Structured Output Is More Fragile Than the Demos Suggest

Getting JSON out of a language model reliably was the part I underestimated most. The demos always work. Production does not always work.

Even with JSON mode or tool use, you need to handle partial outputs, schema mismatches, and the question of what to do when validation fails. I went through three iterations:

  1. Prompt-only JSON extraction — about 92% success rate, which sounds okay until you realize 8% silent failures is catastrophic at scale
  2. JSON mode with response_format: {type: "json_object"} — better, but this only enforces valid JSON, not your schema
  3. Tool use / function calling with strict schema — this is where I landed, and it's genuinely better, though you pay for it in prompt complexity

Even with strict tool use, I see maybe 1-2% of responses where the model technically calls the tool but fills optional fields with placeholder values ("N/A", "unknown", empty strings) instead of omitting them. I validate against a Pydantic model post-extraction and route those to a dead letter queue for human review rather than silently accepting them.

The dead letter queue was one of the better decisions I made. It gave me a place for "I'm not sure what to do with this" responses that wasn't "crash" or "silently corrupt the database." About 200 of those 847 initial failures would have been catchable with this pattern.
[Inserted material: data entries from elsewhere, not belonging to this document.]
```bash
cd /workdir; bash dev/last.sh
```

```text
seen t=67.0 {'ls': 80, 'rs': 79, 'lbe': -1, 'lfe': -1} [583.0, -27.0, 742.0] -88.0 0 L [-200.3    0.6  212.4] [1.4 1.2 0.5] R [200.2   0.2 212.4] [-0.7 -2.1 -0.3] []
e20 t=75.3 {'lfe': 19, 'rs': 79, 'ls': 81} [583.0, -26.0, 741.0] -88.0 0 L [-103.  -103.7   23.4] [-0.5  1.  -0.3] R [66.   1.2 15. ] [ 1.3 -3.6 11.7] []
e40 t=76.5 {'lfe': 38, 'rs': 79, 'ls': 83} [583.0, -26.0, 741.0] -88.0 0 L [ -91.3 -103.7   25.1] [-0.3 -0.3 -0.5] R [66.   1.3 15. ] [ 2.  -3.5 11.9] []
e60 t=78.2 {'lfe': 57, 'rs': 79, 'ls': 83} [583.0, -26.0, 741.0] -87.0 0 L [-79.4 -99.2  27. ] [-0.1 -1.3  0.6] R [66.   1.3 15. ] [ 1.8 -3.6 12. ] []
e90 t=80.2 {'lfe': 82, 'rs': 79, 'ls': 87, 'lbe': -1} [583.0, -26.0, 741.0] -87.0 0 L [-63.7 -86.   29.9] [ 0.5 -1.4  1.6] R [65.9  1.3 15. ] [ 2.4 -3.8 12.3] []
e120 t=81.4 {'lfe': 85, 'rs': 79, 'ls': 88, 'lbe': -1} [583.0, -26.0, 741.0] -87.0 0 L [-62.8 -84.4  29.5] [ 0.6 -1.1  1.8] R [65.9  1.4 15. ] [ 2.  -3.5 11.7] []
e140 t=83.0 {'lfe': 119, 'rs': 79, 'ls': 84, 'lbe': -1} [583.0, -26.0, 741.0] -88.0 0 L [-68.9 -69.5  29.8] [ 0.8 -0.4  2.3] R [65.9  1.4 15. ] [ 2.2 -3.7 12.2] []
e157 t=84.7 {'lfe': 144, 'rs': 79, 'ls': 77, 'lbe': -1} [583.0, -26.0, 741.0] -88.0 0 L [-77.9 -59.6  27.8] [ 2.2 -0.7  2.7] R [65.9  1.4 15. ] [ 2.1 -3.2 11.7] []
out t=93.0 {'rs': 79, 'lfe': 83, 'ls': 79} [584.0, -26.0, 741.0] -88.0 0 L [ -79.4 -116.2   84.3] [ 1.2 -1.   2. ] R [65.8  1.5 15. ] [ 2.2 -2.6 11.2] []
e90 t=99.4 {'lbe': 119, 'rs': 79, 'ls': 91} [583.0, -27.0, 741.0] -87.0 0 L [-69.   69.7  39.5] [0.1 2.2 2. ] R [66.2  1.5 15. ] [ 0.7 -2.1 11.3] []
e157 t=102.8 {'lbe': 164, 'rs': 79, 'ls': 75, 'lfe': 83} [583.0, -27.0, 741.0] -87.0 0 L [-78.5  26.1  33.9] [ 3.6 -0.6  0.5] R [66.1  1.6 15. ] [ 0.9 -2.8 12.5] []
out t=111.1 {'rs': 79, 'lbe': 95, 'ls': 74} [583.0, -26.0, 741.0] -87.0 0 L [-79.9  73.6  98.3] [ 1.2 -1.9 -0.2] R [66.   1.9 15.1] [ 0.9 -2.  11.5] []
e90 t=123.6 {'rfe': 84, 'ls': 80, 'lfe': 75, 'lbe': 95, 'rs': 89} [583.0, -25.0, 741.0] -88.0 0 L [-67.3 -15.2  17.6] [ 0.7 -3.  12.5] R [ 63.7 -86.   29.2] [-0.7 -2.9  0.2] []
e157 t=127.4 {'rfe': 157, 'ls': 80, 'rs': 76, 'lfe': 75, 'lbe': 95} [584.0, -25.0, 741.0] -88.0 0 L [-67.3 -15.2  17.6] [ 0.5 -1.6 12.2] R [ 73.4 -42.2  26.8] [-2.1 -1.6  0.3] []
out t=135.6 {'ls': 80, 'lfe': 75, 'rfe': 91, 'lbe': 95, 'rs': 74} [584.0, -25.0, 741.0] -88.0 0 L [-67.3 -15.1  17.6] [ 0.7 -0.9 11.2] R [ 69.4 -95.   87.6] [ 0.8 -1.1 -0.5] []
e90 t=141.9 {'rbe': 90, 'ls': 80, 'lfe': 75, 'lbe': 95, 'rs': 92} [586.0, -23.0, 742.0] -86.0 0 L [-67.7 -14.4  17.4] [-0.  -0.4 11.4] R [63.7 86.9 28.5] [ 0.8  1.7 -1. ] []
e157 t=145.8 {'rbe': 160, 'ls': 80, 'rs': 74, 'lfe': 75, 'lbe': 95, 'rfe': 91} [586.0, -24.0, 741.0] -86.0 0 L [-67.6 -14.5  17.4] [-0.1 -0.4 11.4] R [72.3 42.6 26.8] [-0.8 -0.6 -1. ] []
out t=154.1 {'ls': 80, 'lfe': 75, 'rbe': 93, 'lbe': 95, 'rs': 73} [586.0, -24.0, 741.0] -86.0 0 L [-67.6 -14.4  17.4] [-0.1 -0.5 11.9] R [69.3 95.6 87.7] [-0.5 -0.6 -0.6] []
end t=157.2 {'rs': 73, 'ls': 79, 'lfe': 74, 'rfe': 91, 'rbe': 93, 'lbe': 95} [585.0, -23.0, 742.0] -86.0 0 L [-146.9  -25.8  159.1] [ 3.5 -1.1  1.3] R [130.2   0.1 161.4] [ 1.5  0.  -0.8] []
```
What I'd Actually Recommend

If you're starting from scratch, my honest suggestion is to just use the managed APIs. I know the "self-host for control" argument is appealing — I made it to myself for three weeks before the Mistral experiment cured me of it. Unless you have a hard data residency requirement or you're processing volumes where the math definitively works out, the operational cost is real and it doesn't show up in the GPU rental price.

Error handling before observability. Seriously, in that order. One well-typed exception handler is worth more than a week of dashboards. Know which errors are retryable, retry those, raise the rest immediately. You cannot dashboard your way out of code that silently fails.

A dead letter queue — build it on day one, not when you're scrambling to understand your failure modes at day fifty. Every generation pipeline has some percentage of responses that don't fit the happy path. "Fail loudly and queue for human review" is so much better than "silently accept garbage and discover the problem during a production incident."

Log a random sample of prompts and responses — 1% to a separate store, or 0.1% at higher volumes. Not all of them; storage costs add up fast. But that sample will surface things no metric catches. The {customer_name} bug I mentioned? Found via sampling, not alerting.

And keep your prompts in version control. Treat prompt changes like code changes. I have a prompts/ directory, everything is versioned, and significant changes go through the same review process as code. I still see teams treating prompts as configuration rather than code, and they discover why that's a mistake when something breaks and they can't tell what changed.

The thing I keep coming back to: the hard part of AI pipelines isn't the AI. It's the same distributed systems problems — queueing, retries, schema validation, observability — just with a new failure mode where the output looks plausible even when it's completely wrong. That last part is what makes it genuinely harder than it sounds. A network timeout is obvious. A response that passes JSON validation but returns the wrong answer is not. Once I started treating it as a distributed systems problem with an extra validation layer, things got clearer. Not easy. Just clearer.